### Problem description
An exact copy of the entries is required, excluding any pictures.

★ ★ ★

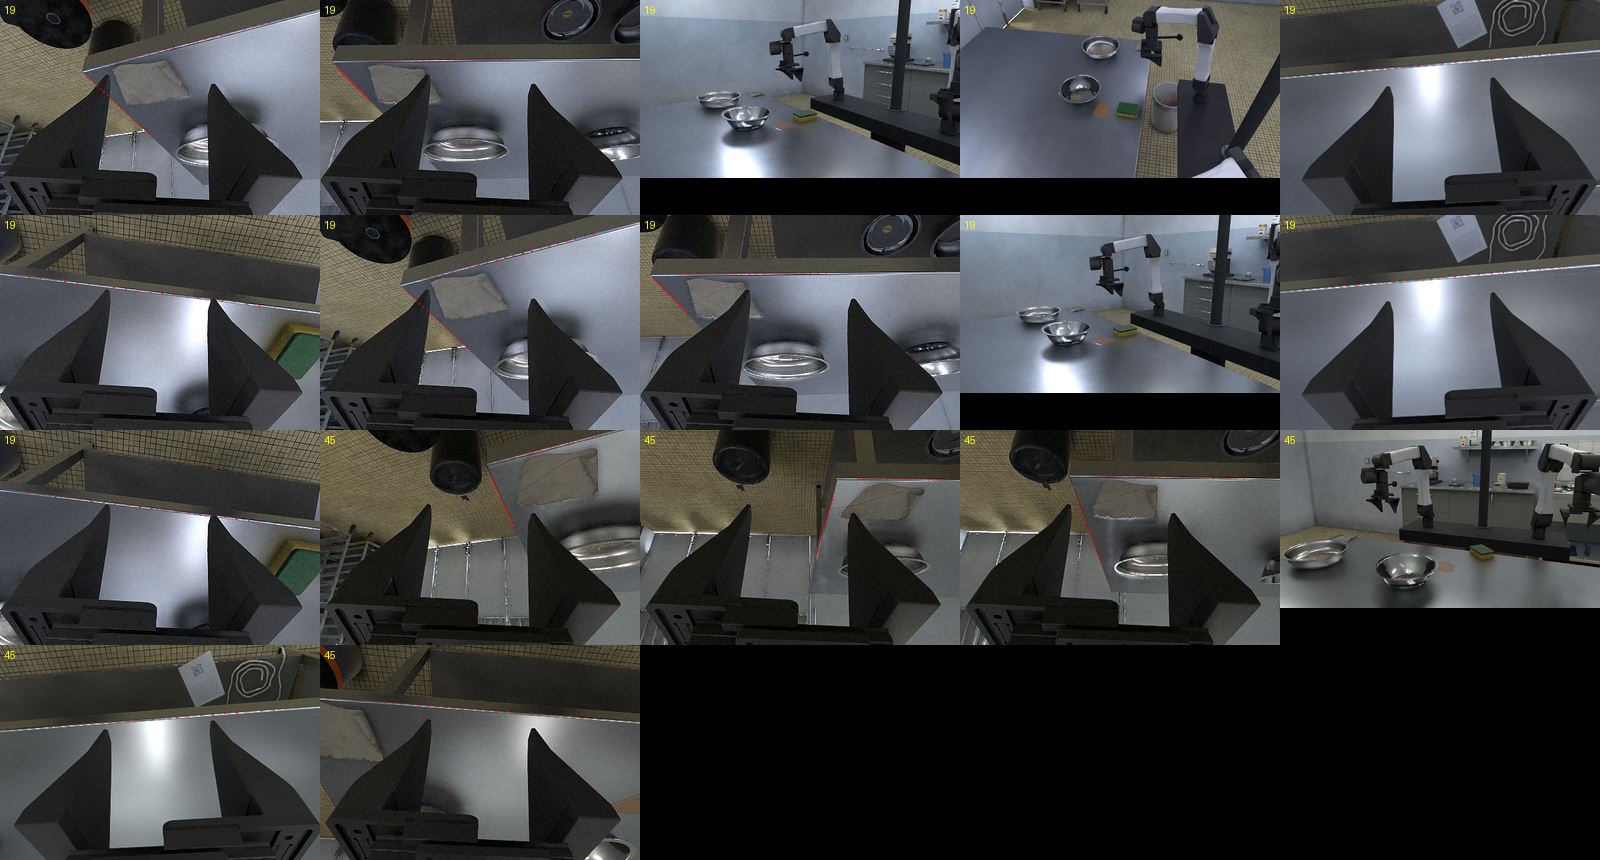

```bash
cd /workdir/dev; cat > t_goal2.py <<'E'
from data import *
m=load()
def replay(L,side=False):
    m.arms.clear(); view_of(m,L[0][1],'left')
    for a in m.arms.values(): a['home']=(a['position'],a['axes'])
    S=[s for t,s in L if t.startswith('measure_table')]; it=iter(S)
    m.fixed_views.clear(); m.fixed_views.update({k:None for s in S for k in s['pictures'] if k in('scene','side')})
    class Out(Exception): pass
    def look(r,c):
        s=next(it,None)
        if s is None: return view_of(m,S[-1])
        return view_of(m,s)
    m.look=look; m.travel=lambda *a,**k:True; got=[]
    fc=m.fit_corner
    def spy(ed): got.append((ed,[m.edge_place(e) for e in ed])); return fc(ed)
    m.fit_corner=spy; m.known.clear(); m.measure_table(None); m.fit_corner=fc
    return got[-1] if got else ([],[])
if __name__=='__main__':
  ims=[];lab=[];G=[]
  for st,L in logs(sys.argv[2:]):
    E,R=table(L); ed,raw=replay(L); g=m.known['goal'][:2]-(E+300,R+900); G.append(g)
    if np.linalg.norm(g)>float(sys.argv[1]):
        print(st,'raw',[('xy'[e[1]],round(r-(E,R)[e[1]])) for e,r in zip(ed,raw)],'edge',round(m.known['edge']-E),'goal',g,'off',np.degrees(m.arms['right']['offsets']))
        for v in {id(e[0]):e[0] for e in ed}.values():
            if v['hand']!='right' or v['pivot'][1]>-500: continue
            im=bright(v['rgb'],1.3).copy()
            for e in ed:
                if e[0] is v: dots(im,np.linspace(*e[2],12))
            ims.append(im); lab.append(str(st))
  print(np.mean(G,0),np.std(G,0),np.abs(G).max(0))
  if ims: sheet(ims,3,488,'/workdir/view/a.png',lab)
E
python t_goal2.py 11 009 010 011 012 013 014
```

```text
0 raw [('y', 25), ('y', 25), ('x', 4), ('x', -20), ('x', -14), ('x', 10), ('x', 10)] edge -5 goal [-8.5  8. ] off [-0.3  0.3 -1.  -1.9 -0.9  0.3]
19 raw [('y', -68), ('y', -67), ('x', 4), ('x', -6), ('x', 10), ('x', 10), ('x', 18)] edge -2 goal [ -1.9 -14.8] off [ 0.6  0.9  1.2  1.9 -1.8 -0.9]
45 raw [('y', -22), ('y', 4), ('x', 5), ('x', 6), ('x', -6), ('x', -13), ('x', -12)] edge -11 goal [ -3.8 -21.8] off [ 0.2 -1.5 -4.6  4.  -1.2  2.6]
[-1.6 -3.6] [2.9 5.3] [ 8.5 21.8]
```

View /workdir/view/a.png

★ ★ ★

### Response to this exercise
```bash
cd /workdir/dev; cat > t_goal2.py <<'E'
from data import *
m=load()
def replay(L,side=False):
    m.arms.clear(); view_of(m,L[0][1],'left')
    for a in m.arms.values(): a['home']=(a['position'],a['axes'])
    S=[s for t,s in L if t.startswith('measure_table')]; it=iter(S)
    m.fixed_views.clear(); m.fixed_views.update({k:None for s in S for k in s['pictures'] if k in('scene','side')})
    class Out(Exception): pass
    def look(r,c):
        s=next(it,None)
        if s is None: return view_of(m,S[-1])
        return view_of(m,s)
    m.look=look; m.travel=lambda *a,**k:True; got=[]
    fc=m.fit_corner
    def spy(ed): got.append((ed,[m.edge_place(e) for e in ed])); return fc(ed)
    m.fit_corner=spy; m.known.clear(); m.measure_table(None); m.fit_corner=fc
    return got[-1] if got else ([],[])
if __name__=='__main__':
  ims=[];lab=[];G=[]
  for st,L in logs(sys.argv[2:]):
    E,R=table(L); ed,raw=replay(L); g=m.known['goal'][:2]-(E+300,R+900); G.append(g)
    if np.linalg.norm(g)>float(sys.argv[1]):
        print(st,'raw',[('xy'[e[1]],round(r-(E,R)[e[1]])) for e,r in zip(ed,raw)],'edge',round(m.known['edge']-E),'goal',g,'off',np.degrees(m.arms['right']['offsets']))
        for v in {id(e[0]):e[0] for e in ed}.values():
            if v['hand']!='right' or v['pivot'][1]>-500: continue
            im=bright(v['rgb'],1.3).copy()
            for e in ed:
                if e[0] is v: dots(im,np.linspace(*e[2],12))
            ims.append(im); lab.append(str(st))
  print(np.mean(G,0),np.std(G,0),np.abs(G).max(0))
  if ims: sheet(ims,3,488,'/workdir/view/a.png',lab)
E
python t_goal2.py 11 009 010 011 012 013 014
```

```text
0 raw [('y', 25), ('y', 25), ('x', 4), ('x', -20), ('x', -14), ('x', 10), ('x', 10)] edge -5 goal [-8.5  8. ] off [-0.3  0.3 -1.  -1.9 -0.9  0.3]
19 raw [('y', -68), ('y', -67), ('x', 4), ('x', -6), ('x', 10), ('x', 10), ('x', 18)] edge -2 goal [ -1.9 -14.8] off [ 0.6  0.9  1.2  1.9 -1.8 -0.9]
45 raw [('y', -22), ('y', 4), ('x', 5), ('x', 6), ('x', -6), ('x', -13), ('x', -12)] edge -11 goal [ -3.8 -21.8] off [ 0.2 -1.5 -4.6  4.  -1.2  2.6]
[-1.6 -3.6] [2.9 5.3] [ 8.5 21.8]
```

View /workdir/view/a.png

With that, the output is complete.